Comme moi, mes amis se disaient de gauche. Ils avaient adoré qu’Obama soit président, ils détestaient Trump. Lorsqu’ils partaient en vacances, ce n’était jamais en tant que touristes mais comme « voyageurs » allant à la rencontre d’autres cultures. Plus la soirée avançait et plus je me rendais compte que cela avait toujours sonné faux. Que nous étions des fantoches, les serviteurs dociles du pouvoir. Qu’il était inutile de chercher ailleurs les responsables de cette situation, de l’aveuglement qui nous précipitait dans cette crise sanitaire. Les virus sortaient du fin fond des forêts que nous brûlions pour garantir notre minable confort, notre misérable consommation. Des téléphones, des ordinateurs, des voitures, des habits, de la bouffe industrielle, des billets d’avion…

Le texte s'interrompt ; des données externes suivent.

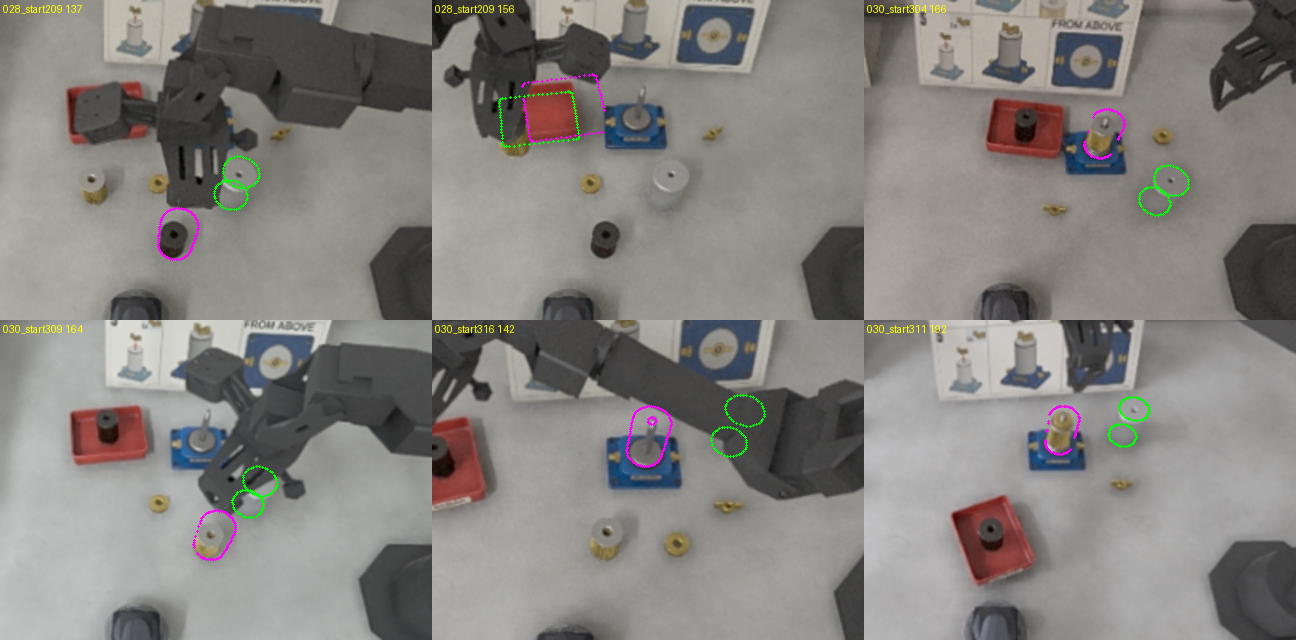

C’était un sentiment vertigineux, une nausée qui me submergeait. Je voyais leurs bouches engloutir le vin et la nourriture, prononcer des mots dénués de réalité. Je les entendais rire, trinquer à la santé posthume d’Alain, à celle de Jean-Claude, sans plus de sincérité que lorsqu’ils parlaient de politique, de football, de culture ou de sexe.
Il m’apparut soudain que mes amis étaient déjà morts.